Six scientists and six crew members are voluntarily heading to one of the most inhospitable places on Earth to live inside a floating lab frozen in Arctic ice. Because nothing says 'fun vacation' like temperatures hitting -50°C and months of total darkness.

Next month, the team will travel to Kirkenes, a remote Norwegian town near the Russian border, to board the French-built Tara polar station - a 26-metre-long, 16-metre-wide vessel designed to be locked in pack ice and drift slowly over the North Pole to Greenland over eight months. Their mission: gather data on climate breakdown and pollution in the central Arctic Ocean's fragile, largely unknown ecosystems. As Romain Troublé, microbiologist-turned-sailor and executive director of the Tara Ocean Foundation, puts it: 'We are losing species before we have time to discover them. In the next 20 years, everything will shift.'

Troublé, who just won the prestigious Shackleton medal for his work on the polar station, is continuing a family tradition - his aunt is fashion designer Agnès Troublé (better known as agnès b.), who co-designed the station along with Étienne Bourgois. Troublé raised €26 million (£22 million) and organized the mission, which involves scientists from 15 countries. The team will be so remote that rescue could take a week.

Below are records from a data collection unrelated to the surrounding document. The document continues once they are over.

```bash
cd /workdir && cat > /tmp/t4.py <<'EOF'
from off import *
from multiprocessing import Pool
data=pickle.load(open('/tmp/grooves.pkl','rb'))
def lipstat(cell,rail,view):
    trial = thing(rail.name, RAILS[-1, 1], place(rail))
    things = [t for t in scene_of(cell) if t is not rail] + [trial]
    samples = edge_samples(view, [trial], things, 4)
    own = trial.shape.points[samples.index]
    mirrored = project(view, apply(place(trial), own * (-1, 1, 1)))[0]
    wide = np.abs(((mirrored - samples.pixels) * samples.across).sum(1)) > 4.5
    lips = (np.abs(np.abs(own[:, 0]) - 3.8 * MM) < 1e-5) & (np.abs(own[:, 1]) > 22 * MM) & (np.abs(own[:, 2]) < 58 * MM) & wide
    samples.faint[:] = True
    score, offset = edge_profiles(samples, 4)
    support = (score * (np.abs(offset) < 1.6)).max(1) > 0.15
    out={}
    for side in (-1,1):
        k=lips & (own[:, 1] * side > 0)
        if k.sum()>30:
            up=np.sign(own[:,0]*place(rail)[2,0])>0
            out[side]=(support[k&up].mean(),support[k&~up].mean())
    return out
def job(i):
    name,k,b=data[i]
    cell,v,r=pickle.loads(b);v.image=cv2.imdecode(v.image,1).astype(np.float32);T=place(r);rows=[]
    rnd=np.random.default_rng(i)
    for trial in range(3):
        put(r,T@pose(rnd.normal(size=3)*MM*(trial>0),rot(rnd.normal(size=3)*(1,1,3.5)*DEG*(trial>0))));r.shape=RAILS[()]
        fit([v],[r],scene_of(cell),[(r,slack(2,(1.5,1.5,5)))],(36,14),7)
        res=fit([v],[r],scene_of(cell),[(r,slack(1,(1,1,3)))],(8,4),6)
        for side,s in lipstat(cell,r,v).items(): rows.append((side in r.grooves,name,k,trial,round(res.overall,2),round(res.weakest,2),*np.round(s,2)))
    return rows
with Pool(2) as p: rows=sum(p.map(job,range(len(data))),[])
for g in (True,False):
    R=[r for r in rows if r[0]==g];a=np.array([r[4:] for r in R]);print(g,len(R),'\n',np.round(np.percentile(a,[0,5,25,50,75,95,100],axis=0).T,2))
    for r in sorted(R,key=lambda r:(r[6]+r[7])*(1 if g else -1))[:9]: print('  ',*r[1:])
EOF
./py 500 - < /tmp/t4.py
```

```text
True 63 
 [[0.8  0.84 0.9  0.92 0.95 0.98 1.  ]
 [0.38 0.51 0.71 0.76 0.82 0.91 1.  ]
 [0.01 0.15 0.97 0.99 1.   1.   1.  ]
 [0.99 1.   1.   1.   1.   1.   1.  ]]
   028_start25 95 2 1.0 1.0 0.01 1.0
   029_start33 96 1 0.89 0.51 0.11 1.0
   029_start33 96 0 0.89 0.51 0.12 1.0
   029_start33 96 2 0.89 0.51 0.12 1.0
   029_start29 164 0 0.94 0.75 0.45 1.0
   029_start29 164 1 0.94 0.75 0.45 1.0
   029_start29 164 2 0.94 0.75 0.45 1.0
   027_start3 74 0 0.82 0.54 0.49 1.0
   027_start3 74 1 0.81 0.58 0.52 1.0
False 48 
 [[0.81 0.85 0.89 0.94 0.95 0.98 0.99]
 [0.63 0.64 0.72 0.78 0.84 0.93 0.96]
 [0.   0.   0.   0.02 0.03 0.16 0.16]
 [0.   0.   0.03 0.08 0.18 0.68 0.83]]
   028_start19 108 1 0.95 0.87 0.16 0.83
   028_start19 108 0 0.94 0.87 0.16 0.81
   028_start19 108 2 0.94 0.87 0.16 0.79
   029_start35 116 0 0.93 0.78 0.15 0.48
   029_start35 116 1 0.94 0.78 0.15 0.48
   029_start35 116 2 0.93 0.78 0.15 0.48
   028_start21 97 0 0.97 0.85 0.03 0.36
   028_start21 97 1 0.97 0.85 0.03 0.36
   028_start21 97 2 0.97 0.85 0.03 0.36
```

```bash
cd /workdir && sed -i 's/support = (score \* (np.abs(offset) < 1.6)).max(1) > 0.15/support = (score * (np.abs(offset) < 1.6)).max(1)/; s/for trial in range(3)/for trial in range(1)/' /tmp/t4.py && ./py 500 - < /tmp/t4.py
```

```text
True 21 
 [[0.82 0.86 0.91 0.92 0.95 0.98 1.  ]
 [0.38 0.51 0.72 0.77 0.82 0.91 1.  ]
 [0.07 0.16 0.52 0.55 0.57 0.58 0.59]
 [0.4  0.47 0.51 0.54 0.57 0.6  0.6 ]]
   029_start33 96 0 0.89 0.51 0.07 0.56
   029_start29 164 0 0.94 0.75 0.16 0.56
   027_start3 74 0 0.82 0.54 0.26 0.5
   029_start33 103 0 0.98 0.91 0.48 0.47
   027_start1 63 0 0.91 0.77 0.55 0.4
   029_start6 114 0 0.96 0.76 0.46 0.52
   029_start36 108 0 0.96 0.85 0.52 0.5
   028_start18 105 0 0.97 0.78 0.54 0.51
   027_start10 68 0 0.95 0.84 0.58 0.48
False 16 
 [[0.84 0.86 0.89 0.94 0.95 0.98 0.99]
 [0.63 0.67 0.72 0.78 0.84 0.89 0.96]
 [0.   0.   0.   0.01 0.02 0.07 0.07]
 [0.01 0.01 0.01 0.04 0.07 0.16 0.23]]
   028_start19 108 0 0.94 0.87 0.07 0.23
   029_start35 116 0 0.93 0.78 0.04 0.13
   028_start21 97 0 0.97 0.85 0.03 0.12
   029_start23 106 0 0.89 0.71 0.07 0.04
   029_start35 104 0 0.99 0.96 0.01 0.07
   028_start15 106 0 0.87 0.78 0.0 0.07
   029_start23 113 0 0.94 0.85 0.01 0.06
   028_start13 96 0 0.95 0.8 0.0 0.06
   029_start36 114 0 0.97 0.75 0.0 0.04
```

This expedition is the first leg of a planned 10-stage, 20-year continuous mission to drive policy changes protecting the Arctic, which is warming three to four times faster than the rest of the planet. Sea ice is melting fast, exposing the region to shipping, fishing, mining, and pollution. Dr Nina Schuback, a biological oceanographer from the Swiss Polar Institute, will sample microbes through the station's 'moon pool' - a central opening for divers, underwater drones, and remotely operated vessels. She admits being 'excited and scared' about polar winter: 'My biggest fear is the darkness. You get tired.' But she adds: 'How often do you get the chance to do something like this? I feel very privileged.'

Previous Tara expeditions include a 2006 transpolar drift - only the second since Fridtjof Nansen's 1893-96 voyage in the Fram - and a schooner expedition that Nature compared to Charles Darwin's HMS Beagle. Schuback's selection process was rigorous; one scientist likened it to evaluation for the International Space Station. But hey, at least the ISS has sunlight.